Research

Already at the beginning of their research, the Duo Egri & Pertis discovered that not even the duets or duo works of well-known composers had been fully discovered, not to mention less famous artists (Ignaz Moscheles, Emanuel Chabrier, John Field etc.).
Following this findings, they began to work systematically, supported by musicologists and leading employees of international libraries. They cooperated particularly closely with Schubert researcher Dr. Walburga Litschauer and Liszt researcher Maria Eckhardt.

Over the years, the duo has assembled a collection of more than 6000 pages of sheet music, which they continuously incorporate into their repertoire and which they present in the form of concerts, radio, CD and DVD recordings.
For example, the audience has a chance to get to know the works of Henri Herz, Carl Reinecke, Joseph Joachim, and Josef Dichler. Special moments of the duo’s “discovery work”:

  • Premier performance and recording of the Great Concert Piece on Mendelssohn’s “Songs without Words” by Franz Liszt, which the duo reconstructed from the autograph,
  • Premier performance and recording of the Grand Duo by Felix Mendelssohn,
  • Premier performance and recording of the Concert Piece in F major by Robert Schumann,
  • Completion and premier of the original version of Schubert’s Rondo in D major D 608 (with subsequent premier recording).

Performances of works by Onslow, Pleyel, Thalberg, Dohnányi and Rimski-Korsakow caused a sensation as well. Many of the duo’s premier recordings (works by Saint-Saëns, Mendelssohn, Pleyel, Thalberg, Liszt, Massenet, Franck and others) were released by the Hungaroton label.

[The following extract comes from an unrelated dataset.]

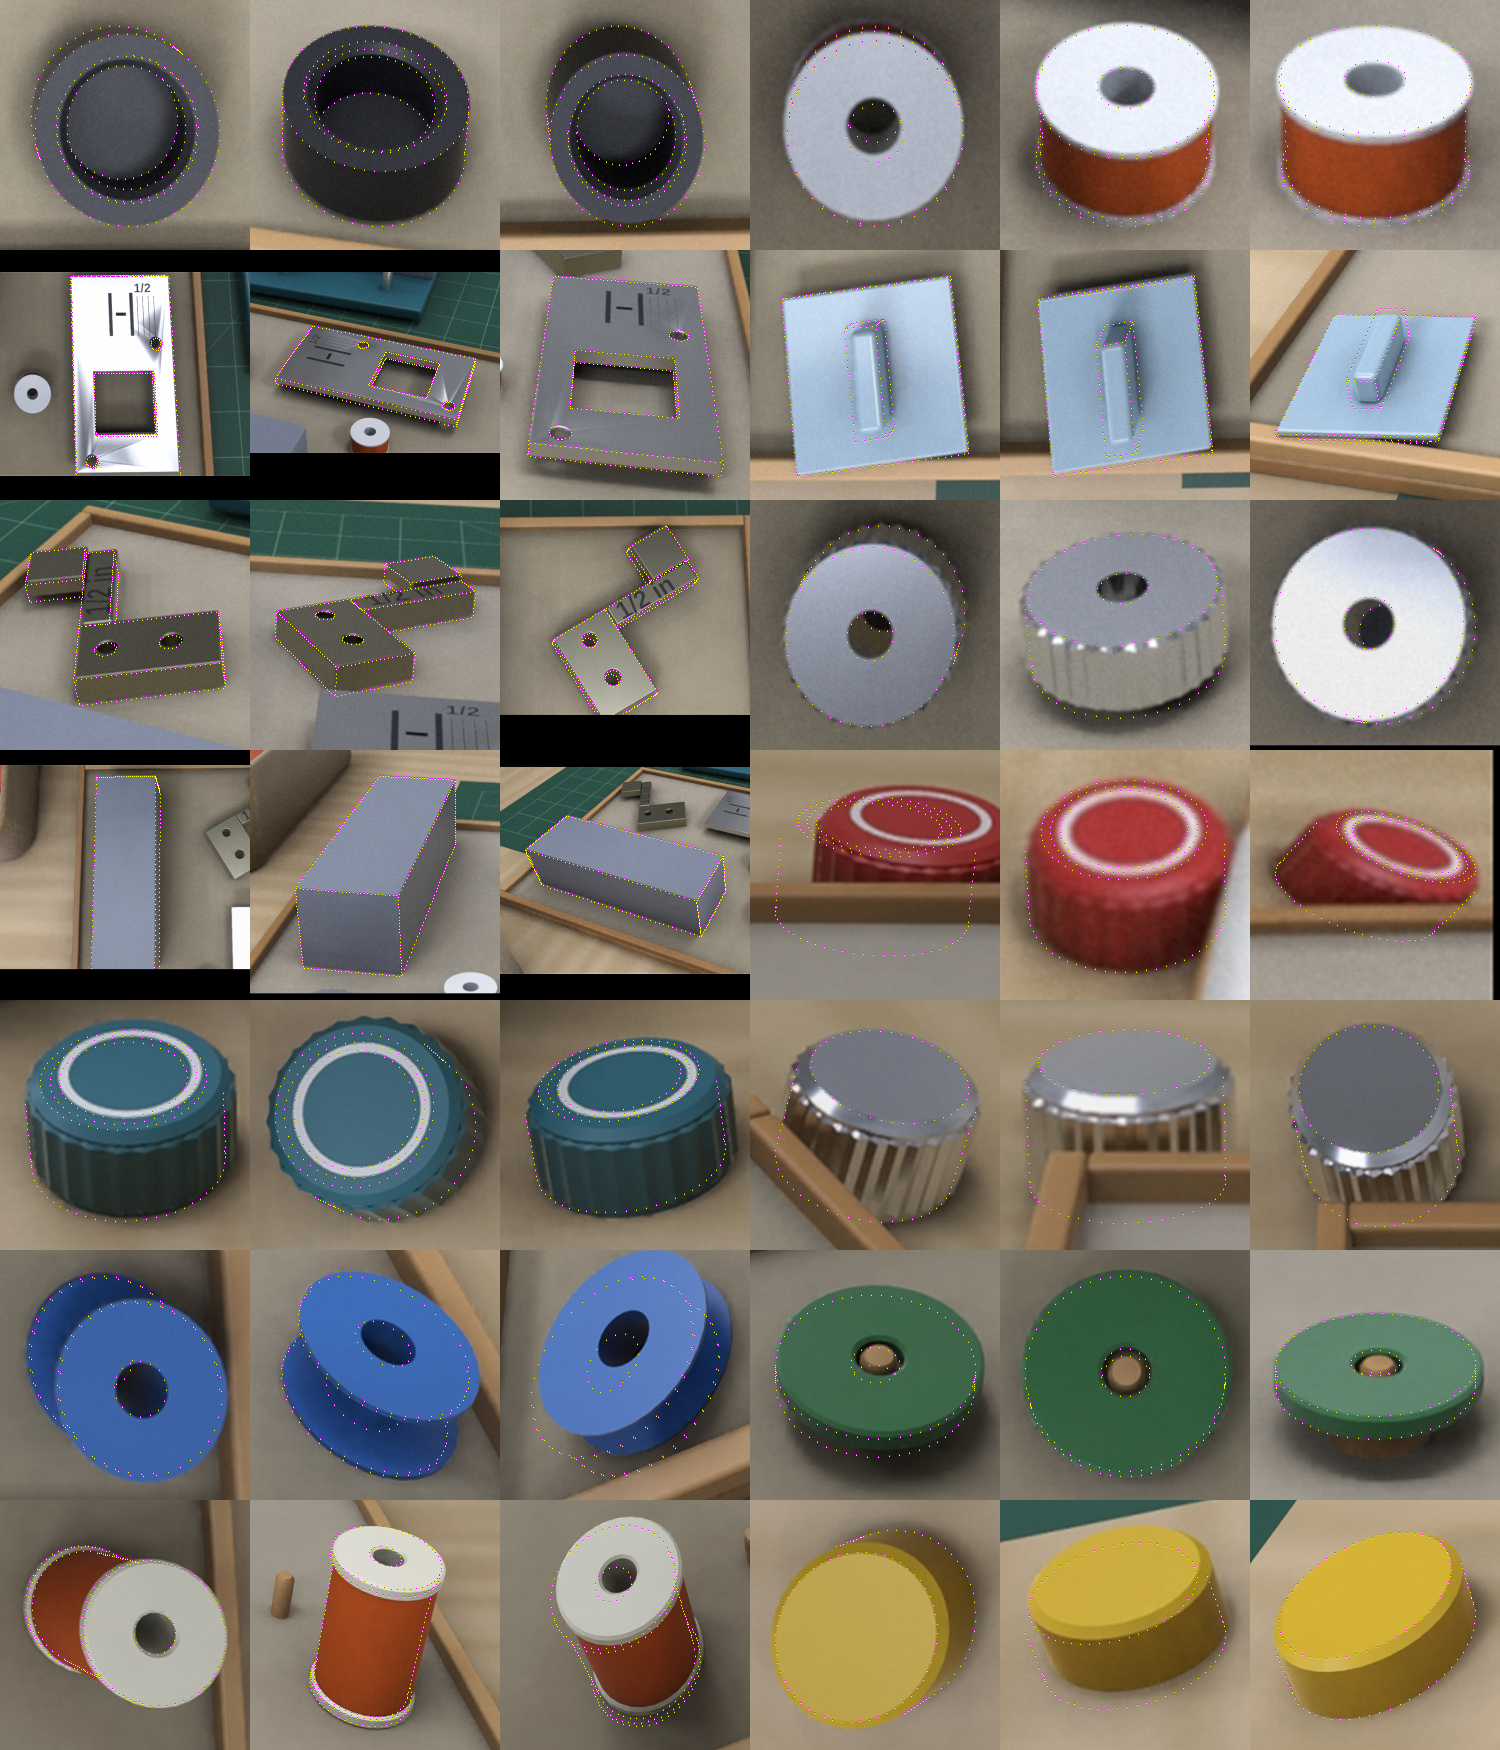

Another exciting task for Egri & Pertis was the collaboration on the New Schubert Edition of the Bärenreiter-Verlag (scientific-critical edition of all works by Franz Schubert) from 2008. They also participated in the presentation of the volumes (Schubert’s four-handed early and late works). In 2013, one of these literature concerts (four-handed piano works from Schubert’s last year) was published as a live recording in the CD series “Klingende Forschung” (“Sounding Research”) of the Austrian Academy of Sciences.